Thursday, October 6, 2011

My Own Worst Critic?

"But godliness with contentment is great gain." - 1 Timothy 6:6 (NIV)

What do I see when I look into the mirror? I see wrinkles that weren't there yesterday, pimples I didn't have as a teenager, hair thinning on top and growing in places it doesn't belong, double chins, flabby arms, fatty stomach and thighs...lots of flaws. What does God see when He looks at me? Someone He created in His own image (Genesis 1:27), beautiful, flawless. Someone who He loves so much He sacrificed His Son for (John 3:16).

I am my own worst critic as I believe most of us are. I also think women are more self-critical than men are. According to the TV and magazines, we're all supposed to be thin, with long, luxurious, thick, shiny hair, straight, brilliantly white teeth, a smooth, blemish-free complexion and perky breasts (YES, I said breasts!!). I'm not thin but my hair is getting there. My teeth are straight but they're not brilliantly white. My complexion is smooth and somewhat blemish-free as long as I have make-up on. And my breasts haven't been perky since......well, I don't think they've ever been! But, you know what? GOD LOVES ME! JESUS LOVES ME! Just the way I am. GOD LOVES YOU! JESUS LOVES YOU! Just the way you are. Hard to believe, isn't it. I am so full of flaws and faults. Yet, God loves me - faults, flaws, blemishes, scars, sins and all. He sees me as I am, forgives me, loves me, accepts me. He expects me to do the same for myself.

The Bible tells me in several places to love others as I love myself (Matthew 22:39 NIV; John 13:34 NIV; 1 Peter 1:22 NIV...just to name a few). But, if I don't love myself, how can I love other people the way God instructs me to? Acceptance of the  looks and body God gave me, improving my self-image and increasing my self-esteem, are critical for me to move forward in my walk with Him. Accepting myself does not mean being conceited or thinking, "I'm all that!". Oh, no, no, no, no!! It's loving myself where I'm at, accepting the things about myself I cannot change and asking God to help me change the things He wants me to change. It's not being critical of what I see in the mirror. It's being content with what God has given me, as this verse in 1 Timothy tells me to be. When I am able to do that, I can love others where they're at. Gloria Gaither observed, "Being loved by Him whose opinion matters most gives us the security to risk loving, too -- even loving ourselves." The first step for me to stop being my own worst critic is to accept that my Lord loves me just as I am. It's time to stop complaining and criticizing myself, my looks and my weight. It's time to change my thinking, love myself and be content. In that, there is "great gain". Amen!!

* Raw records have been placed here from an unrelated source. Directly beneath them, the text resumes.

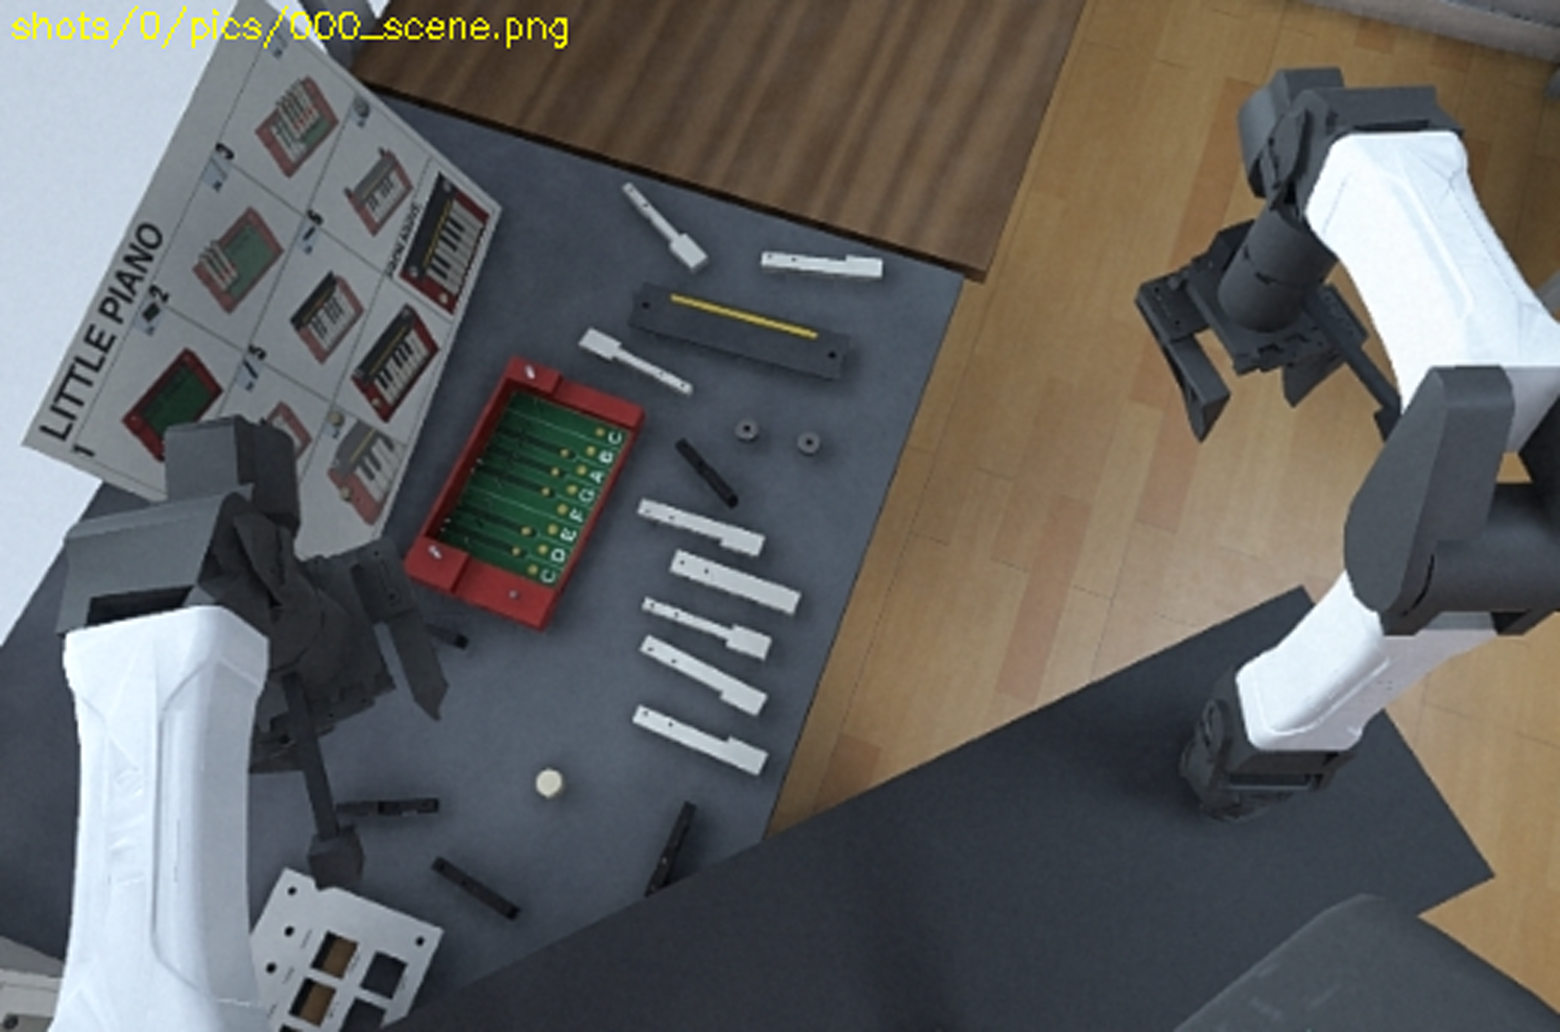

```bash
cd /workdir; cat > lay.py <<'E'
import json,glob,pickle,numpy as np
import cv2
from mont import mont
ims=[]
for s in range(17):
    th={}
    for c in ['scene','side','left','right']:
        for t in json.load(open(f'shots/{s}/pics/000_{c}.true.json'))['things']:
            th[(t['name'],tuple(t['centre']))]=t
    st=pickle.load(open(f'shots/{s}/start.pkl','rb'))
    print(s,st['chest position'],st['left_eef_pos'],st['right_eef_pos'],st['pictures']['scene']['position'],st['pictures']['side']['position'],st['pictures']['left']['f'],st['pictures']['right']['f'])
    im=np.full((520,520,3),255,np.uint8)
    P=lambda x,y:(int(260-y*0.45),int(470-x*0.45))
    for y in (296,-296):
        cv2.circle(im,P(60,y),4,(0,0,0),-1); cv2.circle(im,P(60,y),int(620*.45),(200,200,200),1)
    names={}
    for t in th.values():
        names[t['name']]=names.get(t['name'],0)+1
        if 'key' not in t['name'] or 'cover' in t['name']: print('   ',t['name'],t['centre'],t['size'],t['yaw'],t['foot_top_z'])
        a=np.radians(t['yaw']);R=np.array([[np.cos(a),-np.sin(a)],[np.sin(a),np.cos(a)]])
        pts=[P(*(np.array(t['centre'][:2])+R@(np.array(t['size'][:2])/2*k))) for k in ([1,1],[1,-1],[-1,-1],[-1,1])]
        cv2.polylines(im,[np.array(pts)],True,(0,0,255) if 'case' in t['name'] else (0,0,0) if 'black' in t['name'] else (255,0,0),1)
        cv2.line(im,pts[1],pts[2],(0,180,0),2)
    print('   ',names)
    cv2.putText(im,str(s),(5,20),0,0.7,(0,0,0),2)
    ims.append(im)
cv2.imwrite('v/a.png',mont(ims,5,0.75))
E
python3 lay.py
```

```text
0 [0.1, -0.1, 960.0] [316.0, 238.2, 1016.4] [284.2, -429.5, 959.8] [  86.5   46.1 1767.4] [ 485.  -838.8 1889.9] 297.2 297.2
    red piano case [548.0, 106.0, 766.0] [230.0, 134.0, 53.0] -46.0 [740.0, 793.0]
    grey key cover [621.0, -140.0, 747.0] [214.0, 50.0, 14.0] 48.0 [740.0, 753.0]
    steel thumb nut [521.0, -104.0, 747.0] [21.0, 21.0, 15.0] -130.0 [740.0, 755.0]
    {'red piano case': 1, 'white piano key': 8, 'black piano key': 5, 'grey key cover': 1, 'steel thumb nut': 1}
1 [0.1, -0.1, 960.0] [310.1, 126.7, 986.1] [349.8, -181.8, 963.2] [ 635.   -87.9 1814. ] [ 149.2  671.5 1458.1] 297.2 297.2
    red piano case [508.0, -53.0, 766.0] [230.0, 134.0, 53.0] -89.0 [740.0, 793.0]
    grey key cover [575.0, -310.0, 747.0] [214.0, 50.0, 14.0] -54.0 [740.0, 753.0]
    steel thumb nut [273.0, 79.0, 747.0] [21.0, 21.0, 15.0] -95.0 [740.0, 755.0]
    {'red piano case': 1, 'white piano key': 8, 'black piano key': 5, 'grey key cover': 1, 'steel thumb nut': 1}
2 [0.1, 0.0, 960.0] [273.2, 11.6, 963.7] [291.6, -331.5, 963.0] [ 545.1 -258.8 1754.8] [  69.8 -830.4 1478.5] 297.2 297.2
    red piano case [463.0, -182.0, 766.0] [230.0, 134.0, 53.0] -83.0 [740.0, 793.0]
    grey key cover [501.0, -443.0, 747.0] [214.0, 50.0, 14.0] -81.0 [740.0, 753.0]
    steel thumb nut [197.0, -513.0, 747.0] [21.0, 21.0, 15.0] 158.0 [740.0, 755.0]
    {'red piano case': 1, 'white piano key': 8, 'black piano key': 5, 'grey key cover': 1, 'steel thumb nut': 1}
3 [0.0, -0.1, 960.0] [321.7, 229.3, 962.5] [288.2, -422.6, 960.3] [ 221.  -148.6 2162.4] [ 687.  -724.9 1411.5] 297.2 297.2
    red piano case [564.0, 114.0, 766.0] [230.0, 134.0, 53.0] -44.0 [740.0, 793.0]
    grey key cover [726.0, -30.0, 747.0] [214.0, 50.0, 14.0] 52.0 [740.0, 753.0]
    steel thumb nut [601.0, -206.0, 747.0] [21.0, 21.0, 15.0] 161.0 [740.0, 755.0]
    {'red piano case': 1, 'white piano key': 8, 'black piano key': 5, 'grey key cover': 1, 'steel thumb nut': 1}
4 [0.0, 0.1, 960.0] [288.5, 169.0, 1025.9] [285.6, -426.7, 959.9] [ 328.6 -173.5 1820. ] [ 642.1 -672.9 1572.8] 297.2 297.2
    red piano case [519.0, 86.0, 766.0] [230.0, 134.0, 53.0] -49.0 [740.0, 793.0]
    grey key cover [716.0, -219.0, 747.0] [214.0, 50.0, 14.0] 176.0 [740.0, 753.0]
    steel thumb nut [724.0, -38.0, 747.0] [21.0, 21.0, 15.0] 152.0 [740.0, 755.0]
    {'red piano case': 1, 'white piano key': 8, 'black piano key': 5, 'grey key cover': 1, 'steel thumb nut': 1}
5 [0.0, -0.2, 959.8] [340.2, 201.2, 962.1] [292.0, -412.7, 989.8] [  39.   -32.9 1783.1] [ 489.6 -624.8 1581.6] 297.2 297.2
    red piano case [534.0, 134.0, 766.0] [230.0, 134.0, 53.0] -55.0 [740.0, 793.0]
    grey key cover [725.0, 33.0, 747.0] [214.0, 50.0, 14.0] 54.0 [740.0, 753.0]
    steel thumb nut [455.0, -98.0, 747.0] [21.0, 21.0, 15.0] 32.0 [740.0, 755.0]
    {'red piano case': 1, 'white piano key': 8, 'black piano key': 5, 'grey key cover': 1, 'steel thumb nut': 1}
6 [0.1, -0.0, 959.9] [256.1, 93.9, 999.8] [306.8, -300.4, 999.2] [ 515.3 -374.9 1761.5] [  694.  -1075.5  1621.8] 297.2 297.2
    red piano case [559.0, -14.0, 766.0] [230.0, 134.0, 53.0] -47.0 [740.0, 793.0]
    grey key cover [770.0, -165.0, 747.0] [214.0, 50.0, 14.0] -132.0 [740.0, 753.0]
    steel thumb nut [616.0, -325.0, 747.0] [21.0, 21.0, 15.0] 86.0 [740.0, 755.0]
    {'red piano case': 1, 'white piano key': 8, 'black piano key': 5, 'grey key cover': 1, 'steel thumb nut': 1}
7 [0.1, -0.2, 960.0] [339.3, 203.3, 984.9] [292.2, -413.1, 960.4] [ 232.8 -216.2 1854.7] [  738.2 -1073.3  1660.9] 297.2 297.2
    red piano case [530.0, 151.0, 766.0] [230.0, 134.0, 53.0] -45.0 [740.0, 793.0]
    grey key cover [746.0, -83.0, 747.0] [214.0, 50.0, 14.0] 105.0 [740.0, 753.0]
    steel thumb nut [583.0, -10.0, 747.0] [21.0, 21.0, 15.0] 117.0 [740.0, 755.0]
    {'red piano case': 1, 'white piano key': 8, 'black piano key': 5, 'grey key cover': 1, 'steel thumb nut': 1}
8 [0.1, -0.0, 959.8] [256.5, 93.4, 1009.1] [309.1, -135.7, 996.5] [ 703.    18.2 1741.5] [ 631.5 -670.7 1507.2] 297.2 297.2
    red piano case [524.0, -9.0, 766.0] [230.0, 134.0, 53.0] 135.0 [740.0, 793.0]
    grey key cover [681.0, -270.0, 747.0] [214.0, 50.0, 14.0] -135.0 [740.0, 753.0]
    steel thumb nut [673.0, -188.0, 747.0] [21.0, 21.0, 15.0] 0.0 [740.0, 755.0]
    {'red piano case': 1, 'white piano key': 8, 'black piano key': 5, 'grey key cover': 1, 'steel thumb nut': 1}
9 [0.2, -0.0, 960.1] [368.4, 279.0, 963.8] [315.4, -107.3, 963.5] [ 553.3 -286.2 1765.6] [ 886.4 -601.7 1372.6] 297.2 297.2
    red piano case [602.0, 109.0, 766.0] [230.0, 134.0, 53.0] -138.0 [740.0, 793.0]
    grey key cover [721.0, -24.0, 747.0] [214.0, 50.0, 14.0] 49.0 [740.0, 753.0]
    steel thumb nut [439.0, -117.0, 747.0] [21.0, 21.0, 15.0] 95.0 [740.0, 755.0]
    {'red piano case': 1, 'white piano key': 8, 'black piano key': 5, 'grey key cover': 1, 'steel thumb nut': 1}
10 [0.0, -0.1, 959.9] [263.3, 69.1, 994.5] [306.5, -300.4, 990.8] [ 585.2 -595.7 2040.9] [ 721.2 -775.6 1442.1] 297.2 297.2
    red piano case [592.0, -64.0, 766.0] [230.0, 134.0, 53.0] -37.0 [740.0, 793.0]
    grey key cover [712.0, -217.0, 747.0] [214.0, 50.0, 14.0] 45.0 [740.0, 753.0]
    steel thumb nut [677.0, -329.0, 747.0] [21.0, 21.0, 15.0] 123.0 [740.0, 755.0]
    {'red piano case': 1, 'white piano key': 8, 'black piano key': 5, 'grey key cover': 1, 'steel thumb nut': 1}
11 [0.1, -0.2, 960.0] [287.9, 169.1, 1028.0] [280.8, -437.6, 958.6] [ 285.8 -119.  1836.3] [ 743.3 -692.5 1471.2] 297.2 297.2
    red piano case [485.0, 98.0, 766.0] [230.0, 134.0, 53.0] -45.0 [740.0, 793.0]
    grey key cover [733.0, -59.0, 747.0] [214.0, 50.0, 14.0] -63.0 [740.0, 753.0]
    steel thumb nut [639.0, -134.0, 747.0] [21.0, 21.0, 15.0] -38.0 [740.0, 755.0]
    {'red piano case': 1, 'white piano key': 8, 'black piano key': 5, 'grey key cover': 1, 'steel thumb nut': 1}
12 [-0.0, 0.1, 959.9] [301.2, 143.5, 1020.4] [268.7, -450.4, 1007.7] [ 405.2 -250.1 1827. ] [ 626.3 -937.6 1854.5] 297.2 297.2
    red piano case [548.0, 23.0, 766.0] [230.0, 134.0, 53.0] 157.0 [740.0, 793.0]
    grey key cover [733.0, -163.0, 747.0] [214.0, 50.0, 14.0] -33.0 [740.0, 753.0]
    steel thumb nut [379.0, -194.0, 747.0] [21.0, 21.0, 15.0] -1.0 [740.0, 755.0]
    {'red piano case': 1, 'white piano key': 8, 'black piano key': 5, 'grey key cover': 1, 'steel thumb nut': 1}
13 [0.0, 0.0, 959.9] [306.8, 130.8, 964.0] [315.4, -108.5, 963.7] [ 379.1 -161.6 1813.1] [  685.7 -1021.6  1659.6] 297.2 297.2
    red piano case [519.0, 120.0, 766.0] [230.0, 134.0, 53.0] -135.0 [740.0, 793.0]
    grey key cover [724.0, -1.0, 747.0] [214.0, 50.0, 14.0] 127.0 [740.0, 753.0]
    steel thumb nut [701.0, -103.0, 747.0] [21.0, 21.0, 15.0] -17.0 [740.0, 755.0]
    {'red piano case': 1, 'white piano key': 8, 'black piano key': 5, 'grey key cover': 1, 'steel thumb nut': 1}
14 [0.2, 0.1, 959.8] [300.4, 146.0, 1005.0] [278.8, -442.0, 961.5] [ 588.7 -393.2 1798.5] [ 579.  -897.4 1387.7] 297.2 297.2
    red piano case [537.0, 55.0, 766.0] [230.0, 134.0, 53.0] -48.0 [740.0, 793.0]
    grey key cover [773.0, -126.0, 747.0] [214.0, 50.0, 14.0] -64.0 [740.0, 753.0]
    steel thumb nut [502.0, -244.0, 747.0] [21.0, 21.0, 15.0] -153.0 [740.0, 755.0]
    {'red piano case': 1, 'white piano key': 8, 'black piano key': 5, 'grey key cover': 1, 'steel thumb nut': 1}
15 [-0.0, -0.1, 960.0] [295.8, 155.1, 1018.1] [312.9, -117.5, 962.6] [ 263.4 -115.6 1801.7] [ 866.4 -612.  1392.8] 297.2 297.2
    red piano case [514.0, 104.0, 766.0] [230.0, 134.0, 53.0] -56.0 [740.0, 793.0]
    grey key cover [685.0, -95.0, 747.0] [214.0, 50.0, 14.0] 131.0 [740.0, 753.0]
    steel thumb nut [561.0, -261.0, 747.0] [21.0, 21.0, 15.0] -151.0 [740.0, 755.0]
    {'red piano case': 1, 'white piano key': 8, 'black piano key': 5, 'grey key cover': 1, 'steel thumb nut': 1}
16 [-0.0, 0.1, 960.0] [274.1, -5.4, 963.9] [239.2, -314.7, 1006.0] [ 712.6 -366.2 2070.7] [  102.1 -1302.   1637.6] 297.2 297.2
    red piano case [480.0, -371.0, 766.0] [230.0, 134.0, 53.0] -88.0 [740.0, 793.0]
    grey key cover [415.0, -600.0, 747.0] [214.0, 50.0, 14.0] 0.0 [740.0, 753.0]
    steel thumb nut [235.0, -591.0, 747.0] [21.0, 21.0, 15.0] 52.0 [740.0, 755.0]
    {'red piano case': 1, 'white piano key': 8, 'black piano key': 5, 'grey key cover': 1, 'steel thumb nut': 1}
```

"Any fool can criticize, condemn and complain but it takes character and self-control to be understanding and forgiving." - Dale Carnegie

Dear Lord, keep me mindful that I am specially created by You, in Your image. Teach me to accept and forgive my shortcomings as You accept and forgive me. Remind me that You love me so much that You sent Your Son so that I could be saved and spend eternity in Heaven with You. Thank You for accepting me just as I am. In Jesus' name, Amen.